村下、プライベートで人に会う(3)

 私は街中のワンブロックを歩く間に、路上アンケートの調査員八人から次々と声をかけられたことがある。何とか振りほどいてワンブロックを通り抜けて振り返ると、そんなにみんながみんな声をかけられてる様子はない。こんなようなことが、よくある。

 キリコさんもよく道を訊かれると言う。もちろん私もそうだ。


「私って与し易く見られるのかなと思ってたんだけど、キリコさんは本当にやさしそうに見えるから、声かけやすいんでしょうねぇ」と私は思ったままを言った。

 するとキリコさんは、「村下さん、私、そんなにやさしくないですよ」と困ったような顔をした。「気弱なところがあるからそう見えるのかもしれないけど、自分のすべてを見せてるわけじゃないですから。特に、書くものではいいところしか出してないし。本当はすごく腹黒くて、ズルくて、すぐヘタレるし、飽きっぽいし、時々怖いことも考えてますよ」といたずらっぽく言った。


 確かにそうなのかもしれない。いや、ほとんどの人がそうなのだろう。むしろ、自分のすべてを人に見せながら生きる方が難しいし、見せたくない部分がないような清廉潔白な人などほんの一握りもいるかどうか。

 キリコさんが続ける。

「エッセイでもちょっと書いたことあるけど、私もこう見えていろいろあったので、それなりに自分の中に負の蓄積はあるんです。それに、若い時は若いなりに痛いところもあったし」

「人ってみんなそうなのかもしれないなぁ。でも、そういうのがあるから、人にもやさしくできるのかもしれないですね」

「そうそう、人にやさしく、それ以上に自分に甘く、ぬるく、ゆるく、ね」と、キリコさんは笑った。そんな話を、ふだんも私たちは書き交わしていた。

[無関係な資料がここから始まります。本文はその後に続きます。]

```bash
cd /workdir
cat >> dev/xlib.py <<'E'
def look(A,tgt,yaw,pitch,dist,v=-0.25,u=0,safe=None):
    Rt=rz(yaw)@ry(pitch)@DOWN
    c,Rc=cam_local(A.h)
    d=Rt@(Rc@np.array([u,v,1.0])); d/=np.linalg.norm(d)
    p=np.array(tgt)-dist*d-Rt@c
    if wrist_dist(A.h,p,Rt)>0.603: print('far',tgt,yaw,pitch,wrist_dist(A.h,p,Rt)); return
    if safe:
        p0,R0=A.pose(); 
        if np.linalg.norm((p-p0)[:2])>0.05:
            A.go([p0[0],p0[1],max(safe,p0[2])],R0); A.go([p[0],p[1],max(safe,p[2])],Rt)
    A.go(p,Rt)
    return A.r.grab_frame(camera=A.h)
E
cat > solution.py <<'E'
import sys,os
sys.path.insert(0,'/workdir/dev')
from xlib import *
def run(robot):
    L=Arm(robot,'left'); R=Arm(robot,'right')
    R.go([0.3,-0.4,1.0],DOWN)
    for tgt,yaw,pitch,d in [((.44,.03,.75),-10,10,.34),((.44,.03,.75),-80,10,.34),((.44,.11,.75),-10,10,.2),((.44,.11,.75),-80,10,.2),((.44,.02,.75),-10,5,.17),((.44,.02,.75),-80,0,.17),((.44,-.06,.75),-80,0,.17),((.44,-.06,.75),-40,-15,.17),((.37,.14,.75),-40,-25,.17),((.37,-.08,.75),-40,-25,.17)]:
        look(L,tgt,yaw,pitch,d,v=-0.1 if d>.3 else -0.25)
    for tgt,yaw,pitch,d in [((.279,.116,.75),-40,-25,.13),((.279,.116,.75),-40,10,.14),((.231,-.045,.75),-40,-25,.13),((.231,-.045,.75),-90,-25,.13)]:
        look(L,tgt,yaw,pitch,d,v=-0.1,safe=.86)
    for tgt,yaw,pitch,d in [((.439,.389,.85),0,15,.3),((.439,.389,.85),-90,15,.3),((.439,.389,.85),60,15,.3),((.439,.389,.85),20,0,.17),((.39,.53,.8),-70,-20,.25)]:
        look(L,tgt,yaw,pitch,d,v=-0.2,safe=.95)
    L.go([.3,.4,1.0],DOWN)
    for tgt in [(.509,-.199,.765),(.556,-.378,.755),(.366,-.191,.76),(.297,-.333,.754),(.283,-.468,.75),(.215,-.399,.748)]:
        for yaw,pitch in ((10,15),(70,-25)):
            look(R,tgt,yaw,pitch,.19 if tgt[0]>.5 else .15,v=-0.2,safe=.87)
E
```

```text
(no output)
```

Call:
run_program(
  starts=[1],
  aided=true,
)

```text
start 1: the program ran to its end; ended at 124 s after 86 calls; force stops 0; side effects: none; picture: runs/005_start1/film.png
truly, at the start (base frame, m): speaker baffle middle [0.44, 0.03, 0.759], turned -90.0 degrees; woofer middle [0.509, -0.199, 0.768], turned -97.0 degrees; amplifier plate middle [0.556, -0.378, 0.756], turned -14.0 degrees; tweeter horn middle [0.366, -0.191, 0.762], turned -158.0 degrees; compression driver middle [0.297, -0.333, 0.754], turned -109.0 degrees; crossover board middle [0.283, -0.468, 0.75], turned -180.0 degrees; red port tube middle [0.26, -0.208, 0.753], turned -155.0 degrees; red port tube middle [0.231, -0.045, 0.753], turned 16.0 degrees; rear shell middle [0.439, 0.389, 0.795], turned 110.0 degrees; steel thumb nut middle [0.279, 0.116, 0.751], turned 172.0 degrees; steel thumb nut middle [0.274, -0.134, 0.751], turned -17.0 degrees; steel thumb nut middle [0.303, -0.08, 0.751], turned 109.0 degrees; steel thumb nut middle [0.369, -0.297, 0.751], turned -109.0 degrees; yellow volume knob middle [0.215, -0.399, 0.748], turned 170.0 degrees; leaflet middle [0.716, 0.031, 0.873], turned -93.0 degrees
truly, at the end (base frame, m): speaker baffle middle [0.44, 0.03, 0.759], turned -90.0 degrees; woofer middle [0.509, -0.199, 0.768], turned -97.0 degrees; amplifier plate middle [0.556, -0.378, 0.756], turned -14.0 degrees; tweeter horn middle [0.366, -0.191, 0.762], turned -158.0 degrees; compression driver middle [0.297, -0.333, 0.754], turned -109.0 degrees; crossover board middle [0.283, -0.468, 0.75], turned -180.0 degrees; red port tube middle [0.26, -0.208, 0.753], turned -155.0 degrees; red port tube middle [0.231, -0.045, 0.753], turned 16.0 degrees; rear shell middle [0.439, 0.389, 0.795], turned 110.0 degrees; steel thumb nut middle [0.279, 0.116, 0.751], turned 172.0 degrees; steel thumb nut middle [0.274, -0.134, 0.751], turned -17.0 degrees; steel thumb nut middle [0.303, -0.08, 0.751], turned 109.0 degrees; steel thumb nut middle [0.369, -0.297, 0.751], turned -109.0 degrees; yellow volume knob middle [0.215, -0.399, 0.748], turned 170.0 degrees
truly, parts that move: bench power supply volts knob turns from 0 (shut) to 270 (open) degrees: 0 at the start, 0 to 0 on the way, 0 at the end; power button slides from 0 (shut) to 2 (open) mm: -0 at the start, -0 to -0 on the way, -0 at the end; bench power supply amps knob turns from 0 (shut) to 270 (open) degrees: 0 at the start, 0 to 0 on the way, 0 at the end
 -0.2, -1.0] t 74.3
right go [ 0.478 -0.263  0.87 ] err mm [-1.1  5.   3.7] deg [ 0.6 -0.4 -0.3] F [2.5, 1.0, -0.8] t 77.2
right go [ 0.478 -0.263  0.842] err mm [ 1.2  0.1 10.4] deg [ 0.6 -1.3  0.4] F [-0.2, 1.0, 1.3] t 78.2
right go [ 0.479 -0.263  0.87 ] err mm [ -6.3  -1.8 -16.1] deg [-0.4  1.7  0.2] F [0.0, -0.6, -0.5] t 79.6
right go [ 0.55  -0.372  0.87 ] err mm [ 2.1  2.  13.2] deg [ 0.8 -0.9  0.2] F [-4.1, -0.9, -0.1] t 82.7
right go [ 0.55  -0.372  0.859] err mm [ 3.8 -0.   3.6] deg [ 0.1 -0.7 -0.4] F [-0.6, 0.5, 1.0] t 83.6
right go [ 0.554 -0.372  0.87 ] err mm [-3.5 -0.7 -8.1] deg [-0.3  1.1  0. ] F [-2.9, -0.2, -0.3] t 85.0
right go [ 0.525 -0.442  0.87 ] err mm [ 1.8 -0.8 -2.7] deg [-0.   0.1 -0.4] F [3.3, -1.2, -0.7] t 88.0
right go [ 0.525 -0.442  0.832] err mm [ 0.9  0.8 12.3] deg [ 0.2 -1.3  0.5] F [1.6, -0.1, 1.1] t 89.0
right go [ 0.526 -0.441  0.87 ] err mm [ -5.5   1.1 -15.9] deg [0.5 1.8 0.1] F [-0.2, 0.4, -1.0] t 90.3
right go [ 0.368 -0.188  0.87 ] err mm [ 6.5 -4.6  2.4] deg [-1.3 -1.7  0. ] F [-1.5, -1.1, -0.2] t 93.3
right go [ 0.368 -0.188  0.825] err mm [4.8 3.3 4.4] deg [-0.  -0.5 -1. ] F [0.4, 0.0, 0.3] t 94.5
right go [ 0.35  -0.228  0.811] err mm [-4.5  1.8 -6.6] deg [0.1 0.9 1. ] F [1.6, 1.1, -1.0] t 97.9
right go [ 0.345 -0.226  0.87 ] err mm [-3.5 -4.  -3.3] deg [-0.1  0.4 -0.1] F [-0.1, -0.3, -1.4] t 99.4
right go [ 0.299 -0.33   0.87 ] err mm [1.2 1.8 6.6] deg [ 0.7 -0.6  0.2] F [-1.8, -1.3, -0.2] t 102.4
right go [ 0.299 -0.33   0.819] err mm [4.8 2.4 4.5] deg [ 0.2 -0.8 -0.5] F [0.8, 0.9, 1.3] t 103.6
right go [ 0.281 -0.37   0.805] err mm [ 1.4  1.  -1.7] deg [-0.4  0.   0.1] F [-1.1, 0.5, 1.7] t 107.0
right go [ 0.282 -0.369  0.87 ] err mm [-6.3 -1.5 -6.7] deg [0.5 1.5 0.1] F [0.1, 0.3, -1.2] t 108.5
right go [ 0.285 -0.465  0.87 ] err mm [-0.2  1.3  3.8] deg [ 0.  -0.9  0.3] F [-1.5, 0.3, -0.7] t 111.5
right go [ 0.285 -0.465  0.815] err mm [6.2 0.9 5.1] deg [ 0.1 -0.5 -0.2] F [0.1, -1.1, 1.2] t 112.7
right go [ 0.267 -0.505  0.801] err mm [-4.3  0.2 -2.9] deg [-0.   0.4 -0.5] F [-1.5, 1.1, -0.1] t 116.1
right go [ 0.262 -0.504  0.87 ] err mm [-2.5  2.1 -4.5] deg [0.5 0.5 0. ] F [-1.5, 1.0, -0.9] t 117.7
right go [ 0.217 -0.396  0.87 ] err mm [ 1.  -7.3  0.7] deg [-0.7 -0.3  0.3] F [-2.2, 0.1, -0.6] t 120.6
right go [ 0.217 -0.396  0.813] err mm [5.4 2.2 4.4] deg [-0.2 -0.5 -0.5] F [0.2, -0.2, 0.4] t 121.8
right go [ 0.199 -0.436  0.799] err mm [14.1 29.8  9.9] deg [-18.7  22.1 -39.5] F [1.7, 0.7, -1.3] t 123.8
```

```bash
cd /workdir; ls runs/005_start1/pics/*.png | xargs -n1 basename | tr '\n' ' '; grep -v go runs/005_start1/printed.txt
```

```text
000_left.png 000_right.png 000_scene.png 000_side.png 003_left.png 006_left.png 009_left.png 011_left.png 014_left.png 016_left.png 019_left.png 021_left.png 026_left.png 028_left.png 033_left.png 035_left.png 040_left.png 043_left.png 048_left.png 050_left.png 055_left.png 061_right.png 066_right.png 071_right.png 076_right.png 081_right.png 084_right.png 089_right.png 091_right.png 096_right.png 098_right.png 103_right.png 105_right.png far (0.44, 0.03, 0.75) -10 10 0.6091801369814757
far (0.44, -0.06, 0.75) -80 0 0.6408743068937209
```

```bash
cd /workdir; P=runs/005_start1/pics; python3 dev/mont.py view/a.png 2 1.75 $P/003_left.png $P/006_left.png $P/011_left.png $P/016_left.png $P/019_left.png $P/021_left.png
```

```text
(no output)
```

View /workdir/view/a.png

「それなら、私も負けないかも。トシとともに、生来のグータラにも磨きがかかっちゃって、もう開き直ってるもの。だから、ゆるい人じゃないとつき合ってもらえないって感じよ」

「私も若いころは、もうちょっとちゃんとしようと思ってたんだけどなぁ。いつからかダメな自分を認めたらあまりに楽で、結局そこに落ち着いちゃいましたね」。そう言って、キリコさんはおしぼりを広げてから、また畳んだ。

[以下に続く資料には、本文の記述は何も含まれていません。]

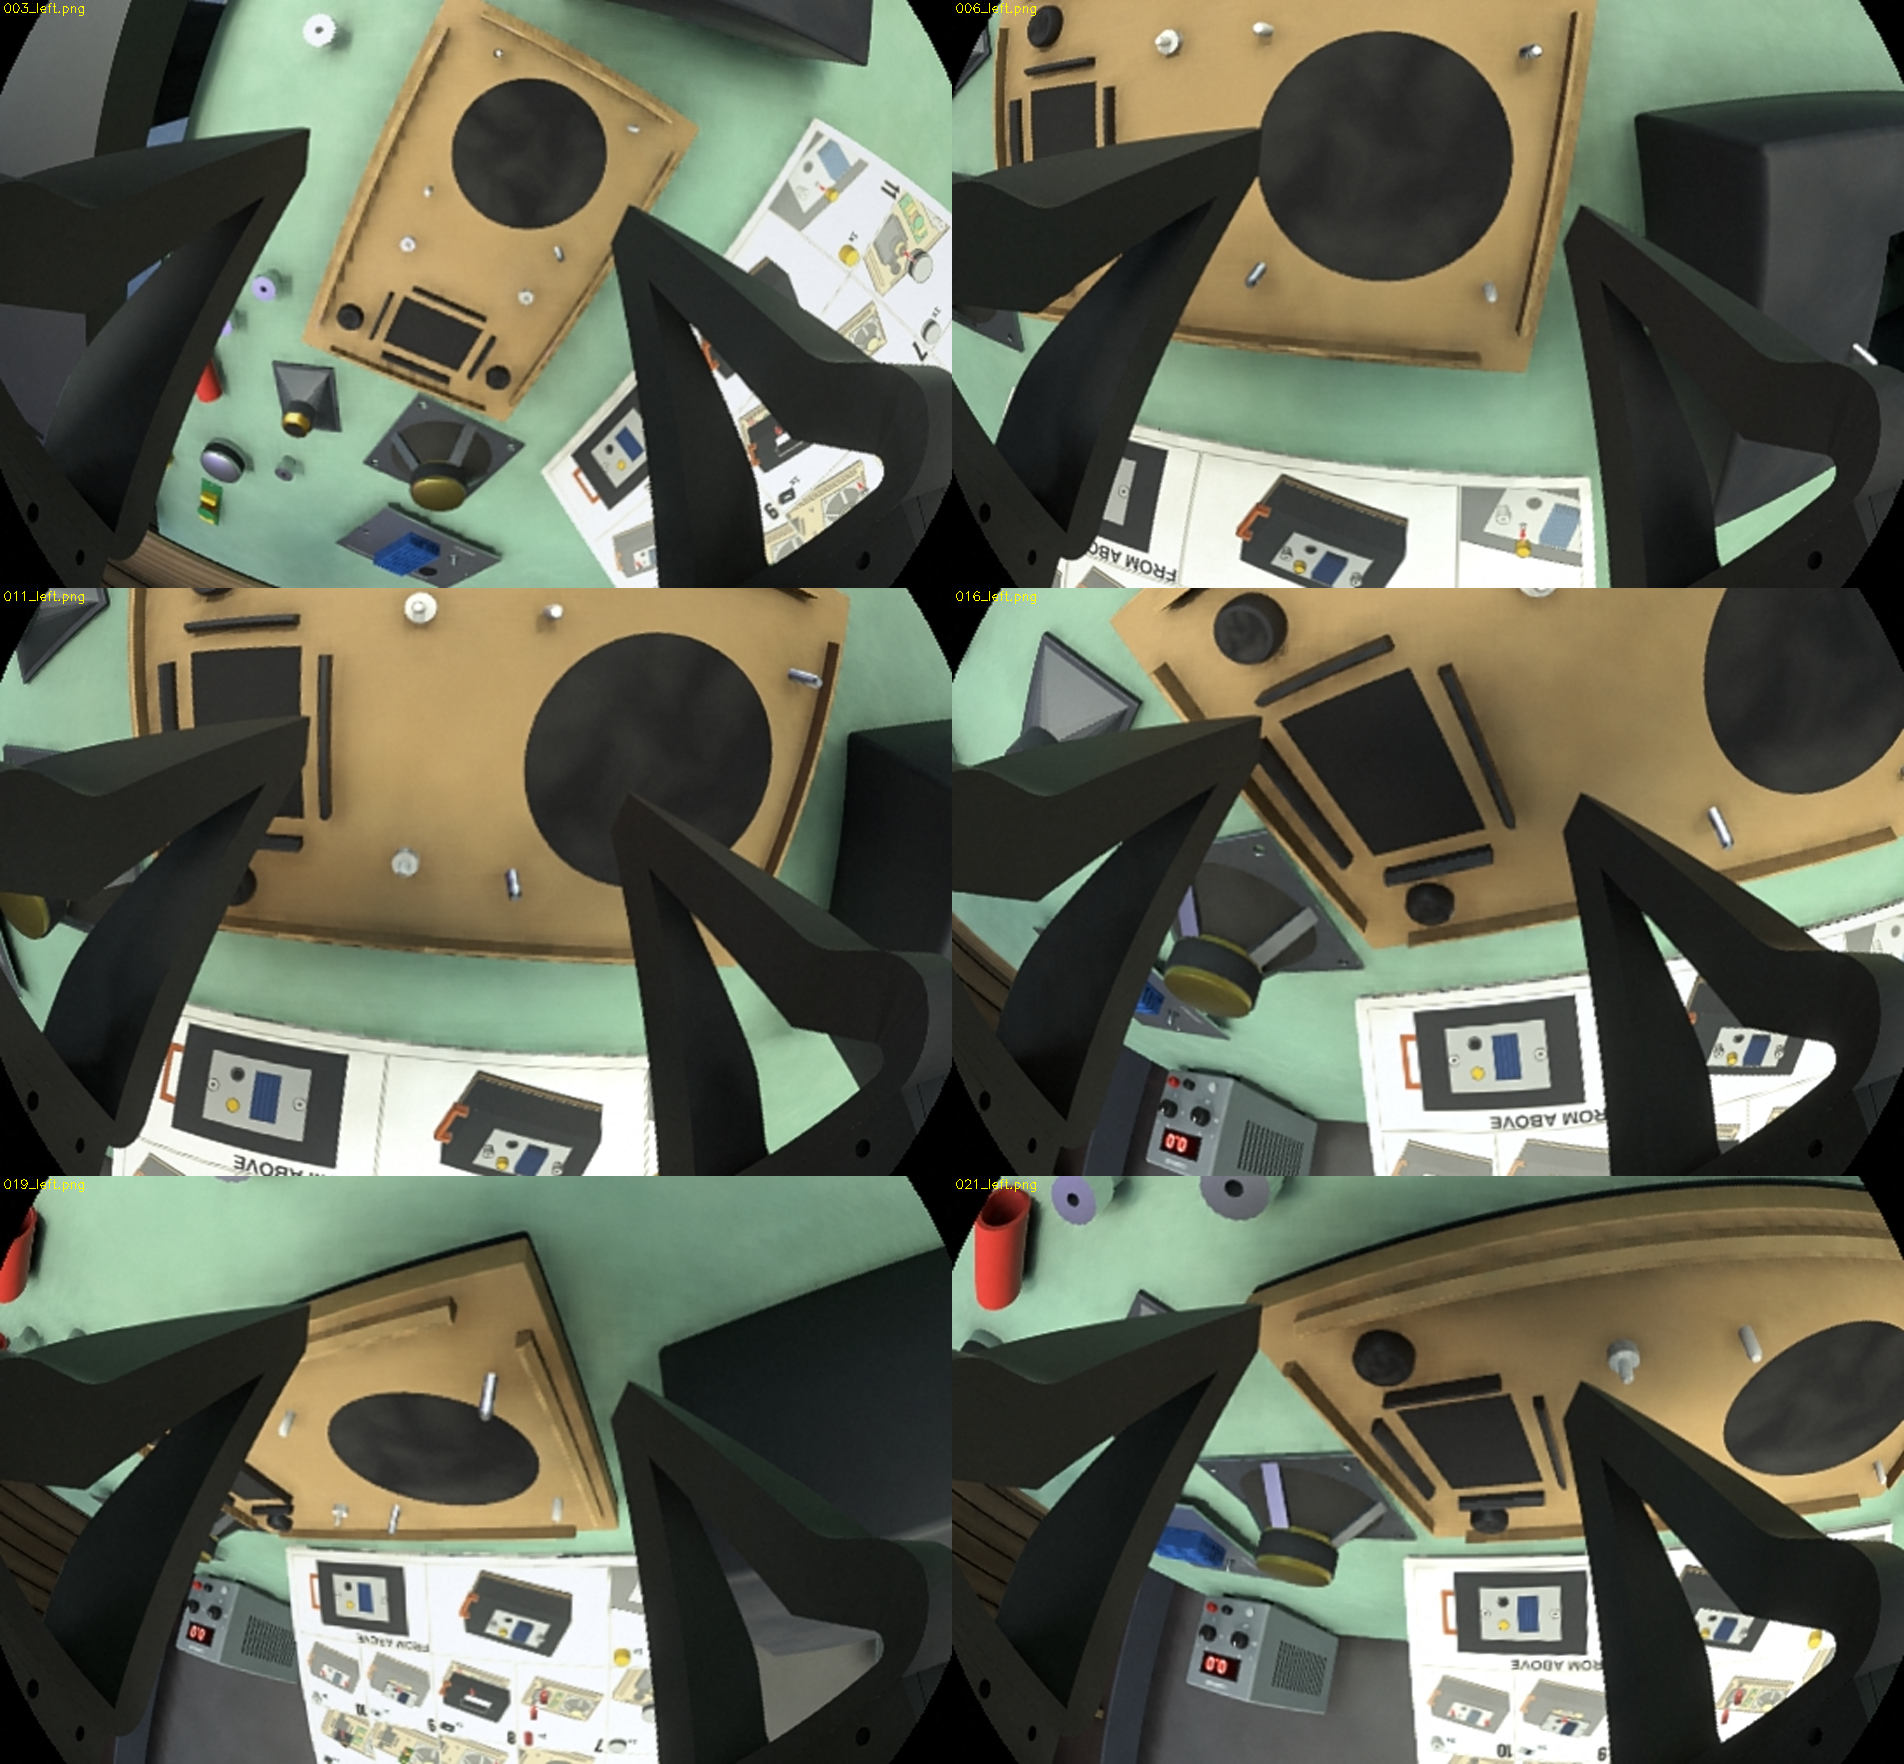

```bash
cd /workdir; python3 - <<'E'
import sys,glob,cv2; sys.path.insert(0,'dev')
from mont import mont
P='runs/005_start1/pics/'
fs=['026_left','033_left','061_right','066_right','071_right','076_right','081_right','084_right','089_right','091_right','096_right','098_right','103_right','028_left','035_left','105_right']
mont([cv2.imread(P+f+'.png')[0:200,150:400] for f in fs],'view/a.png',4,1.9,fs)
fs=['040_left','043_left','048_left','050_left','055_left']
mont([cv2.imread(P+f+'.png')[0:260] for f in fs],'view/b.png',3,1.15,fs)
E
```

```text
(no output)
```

 それぞれドリンクバーからお代わりを持ってきて、一息ついた。

「最近、息子さんは?」と、私は訊いた。キリコさんは以前、息子さんが恋人だと言って、息子さんの話題もしばしば書いていた。

「相変わらずかな。でも、前より少し、親の比重が減ったような……」

「男の子って、中学生くらいから急に友だち中心になるイメージあるけど、そろそろそんな片鱗が?」

「まだそこまでじゃないけど、もしかしたら深いところでは徐々にシフトしていってるのかもなぁ」

「子育てって、成長を喜びながら楽しめる反面、ちょっとさびしい面もあるんでしょうねぇ」と、私は想像して言った。

「そうそう、そうなんですよね。言葉にしちゃうと、本当にさびしいなぁ。でも、いつまでも子供でも困るし。学校のこともいろいろ大変だから、そういうのから解放されるのはいいんだけど……でもやっぱり、さびしいっ」とキリコさんは切なそうに言った。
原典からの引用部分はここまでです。